Fadwa Joud

Imaging gold nanoparticles in living cell environments using heterodyne digital holographic microscopy

This paper describes an imaging microscopic technique based on heterodyne digital holography where subwavelength-sized gold colloids can be imaged in cell environments. Surface cellular receptors of 3T3 mouse fibroblasts are labeled with 40 nm gold nanoparticles, and the biological specimen is imaged in a total internal reflection configuration with holographic microscopy. Due to a higher scattering efficiency of the gold nanoparticles versus that of cellular structures, accurate localization of a gold marker is obtained within a 3D mapping of the entire samples scattered field, with a lateral precision of 5 nm and 100 nm in the x,y and in the z directions respectively, demonstrating the ability of holographic microscopy to locate nanoparticles in living cell environments.

Imaging a vibrating object by Sideband Digital Holography

We obtain quantitative measurements of the oscillation amplitude of vibrating objects by using sideband digital holography. The frequency sidebands on the light scattered by the object, shifted by n times the vibration frequency, are selectively detected by heterodyne holography, and images of the object are calculated for different orders n. Orders up to n = 120 have been observed, allowing the measurement of amplitudes of oscillation that are significantly larger than the optical wavelength. Using the positions of the zeros of intensity for each value of n, we reconstruct the shape of vibration the object.

Fringe free holographic measurements of large amplitude vibrations

In the measurement of the amplitude of vibration of objects, holographic imaging techniques usually involve fringe counting; because of the limited resolution of the images, measurements of large amplitudes are not accessible. We demonstrate a technique that suppresses the necessity of fringe counting--frequency sideband imaging--where the order of the sideband is considered a marker of the amplitude. The measurement is completely local: no comparison with another reference point on the object is necessary. It involves a sharp variation of a signal, which makes it robust against perturbations. The method is demonstrated in an experiment made with a vibrating clarinet reed; phase modulations as large as 1000 rad have been measured.

Two-step distortion-free reconstruction scheme for holographic microscopy

We propose a three-dimensional holographic reconstruction procedure applicable with no a priori knowledge about the recording conditions enabling distortion-free three-dimensional object reconstruction.

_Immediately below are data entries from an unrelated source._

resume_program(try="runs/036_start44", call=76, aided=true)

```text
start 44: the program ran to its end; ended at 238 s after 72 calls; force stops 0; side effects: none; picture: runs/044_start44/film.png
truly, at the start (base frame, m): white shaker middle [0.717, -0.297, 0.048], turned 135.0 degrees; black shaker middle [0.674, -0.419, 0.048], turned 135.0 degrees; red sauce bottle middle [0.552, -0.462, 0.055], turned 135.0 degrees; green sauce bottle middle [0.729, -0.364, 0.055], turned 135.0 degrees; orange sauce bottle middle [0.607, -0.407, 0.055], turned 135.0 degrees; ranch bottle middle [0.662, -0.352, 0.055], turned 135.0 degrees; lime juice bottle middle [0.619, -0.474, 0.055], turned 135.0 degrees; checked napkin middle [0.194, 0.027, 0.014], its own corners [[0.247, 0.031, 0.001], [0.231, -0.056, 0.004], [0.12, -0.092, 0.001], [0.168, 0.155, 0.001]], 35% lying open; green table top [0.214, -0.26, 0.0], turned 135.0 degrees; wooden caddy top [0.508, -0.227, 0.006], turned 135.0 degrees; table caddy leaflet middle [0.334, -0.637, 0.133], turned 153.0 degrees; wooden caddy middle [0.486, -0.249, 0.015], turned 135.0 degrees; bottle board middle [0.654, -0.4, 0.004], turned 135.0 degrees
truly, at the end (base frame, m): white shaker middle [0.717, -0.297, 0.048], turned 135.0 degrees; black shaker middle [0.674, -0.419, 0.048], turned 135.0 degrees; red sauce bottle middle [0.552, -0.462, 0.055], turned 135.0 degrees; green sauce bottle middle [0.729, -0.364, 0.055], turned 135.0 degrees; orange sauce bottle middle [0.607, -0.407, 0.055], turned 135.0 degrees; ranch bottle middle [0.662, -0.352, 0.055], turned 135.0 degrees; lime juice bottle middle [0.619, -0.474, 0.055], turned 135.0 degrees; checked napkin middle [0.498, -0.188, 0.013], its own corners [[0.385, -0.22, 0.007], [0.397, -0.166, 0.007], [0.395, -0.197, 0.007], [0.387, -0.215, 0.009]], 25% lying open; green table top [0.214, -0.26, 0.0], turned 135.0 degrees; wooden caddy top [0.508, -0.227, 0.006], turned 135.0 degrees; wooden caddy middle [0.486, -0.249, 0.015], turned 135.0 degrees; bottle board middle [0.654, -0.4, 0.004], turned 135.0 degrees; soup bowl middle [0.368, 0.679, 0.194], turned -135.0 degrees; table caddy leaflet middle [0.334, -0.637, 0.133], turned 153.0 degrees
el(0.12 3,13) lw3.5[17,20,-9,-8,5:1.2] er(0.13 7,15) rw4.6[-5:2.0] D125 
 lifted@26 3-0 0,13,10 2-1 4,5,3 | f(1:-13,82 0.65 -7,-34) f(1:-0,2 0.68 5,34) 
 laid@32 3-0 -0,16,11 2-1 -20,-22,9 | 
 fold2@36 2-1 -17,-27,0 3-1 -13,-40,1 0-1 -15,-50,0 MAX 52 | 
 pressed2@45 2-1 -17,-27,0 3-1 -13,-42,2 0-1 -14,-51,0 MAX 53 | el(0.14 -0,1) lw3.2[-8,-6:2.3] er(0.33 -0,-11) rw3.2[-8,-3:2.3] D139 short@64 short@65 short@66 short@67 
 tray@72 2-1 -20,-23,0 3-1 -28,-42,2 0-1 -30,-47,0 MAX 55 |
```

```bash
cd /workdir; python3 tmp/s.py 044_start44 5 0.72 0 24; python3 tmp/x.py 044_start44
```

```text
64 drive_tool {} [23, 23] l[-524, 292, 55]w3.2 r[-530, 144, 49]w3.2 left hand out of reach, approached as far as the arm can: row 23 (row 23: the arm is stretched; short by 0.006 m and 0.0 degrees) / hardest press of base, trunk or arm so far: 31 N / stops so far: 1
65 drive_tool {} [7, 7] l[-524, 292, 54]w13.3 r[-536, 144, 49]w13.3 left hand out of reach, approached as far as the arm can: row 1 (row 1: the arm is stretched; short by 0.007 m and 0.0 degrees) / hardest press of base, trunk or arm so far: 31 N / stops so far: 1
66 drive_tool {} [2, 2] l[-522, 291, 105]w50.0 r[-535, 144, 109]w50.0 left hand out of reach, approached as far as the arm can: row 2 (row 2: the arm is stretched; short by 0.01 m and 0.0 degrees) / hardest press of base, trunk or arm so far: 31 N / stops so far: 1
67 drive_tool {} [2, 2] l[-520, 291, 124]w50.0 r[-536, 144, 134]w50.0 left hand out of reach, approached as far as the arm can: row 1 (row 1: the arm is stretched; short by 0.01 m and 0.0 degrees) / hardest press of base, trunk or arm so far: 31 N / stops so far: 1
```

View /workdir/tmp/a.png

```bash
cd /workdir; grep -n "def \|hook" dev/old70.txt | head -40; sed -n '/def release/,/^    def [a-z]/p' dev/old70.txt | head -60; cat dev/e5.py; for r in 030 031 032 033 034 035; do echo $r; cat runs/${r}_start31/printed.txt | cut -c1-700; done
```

Vibration motions studied by Heterodyne Holography

Playing with amplitude, phase and frequency of both reference and signal arms, heterodyne holography is well adapted to vibration analysis. Vibration sidebands can be imaged and stroboscopic measurement sensitive to mechanical phase can be made

Holographic microscopy for the three-dimensional exploration of light scattering from gold nanomarkers in biological media

The 3D structure of light scattering from dark-field illuminated live 3T3 cells marked with 40 nm gold nanomarkers is explored. For this purpose, we use a high resolution holographic microscope combining the off-axis heterodyne geometry and the phase-shifting acquisition of the digital holograms. Images are obtained using a novel 3D reconstruction method providing longitudinally undistorted 3D images. A comparative study of the 3D reconstructions of the scattered fields allows us to locate the gold markers which yield, contrarily to the cellular structures, well defined bright scattering patterns that are not angularly titled and clearly located along the optical axis. This characterization is an unambiguous signature of the presence of the gold biological nanomarkers, and validates the capability of digital holographic microscopy to discriminate them from background signals in live cells.

Three dimensional tracking of gold nanoparticles using digital holographic microscopy

In this paper we present a digital holographic microscope to track gold colloids in three dimensions. We report observations of 100nm gold particles in motion in water. The expected signal and the chosen method of reconstruction are described. We also discuss about how to implement the numerical calculation to reach real-time 3D tracking.

Digital Holography at Ultimate Shot Noise Level

We present an Off-Axis Phase-Shifting Digital Holographic technique able to make digital holography at shot noise level. We discuss the advantages of this technique and we give application examples.

Off-axis phase-shifting holographic interferometry for the 3D localization of cellular transmembrane receptors tagged with gold nanomarkers

In this communication, we show that off-axis digital holography combined to phase-shifting acquisition of holograms is an effective microscopic tool to fully localize, in three dimensions, transmembrane receptors of living cells tagged with Gold nanocolloids. Gold nanoparticles, known for their interesting optical properties as well as for their noncytotoxicity are used here as biomarkers to target the cellular receptors.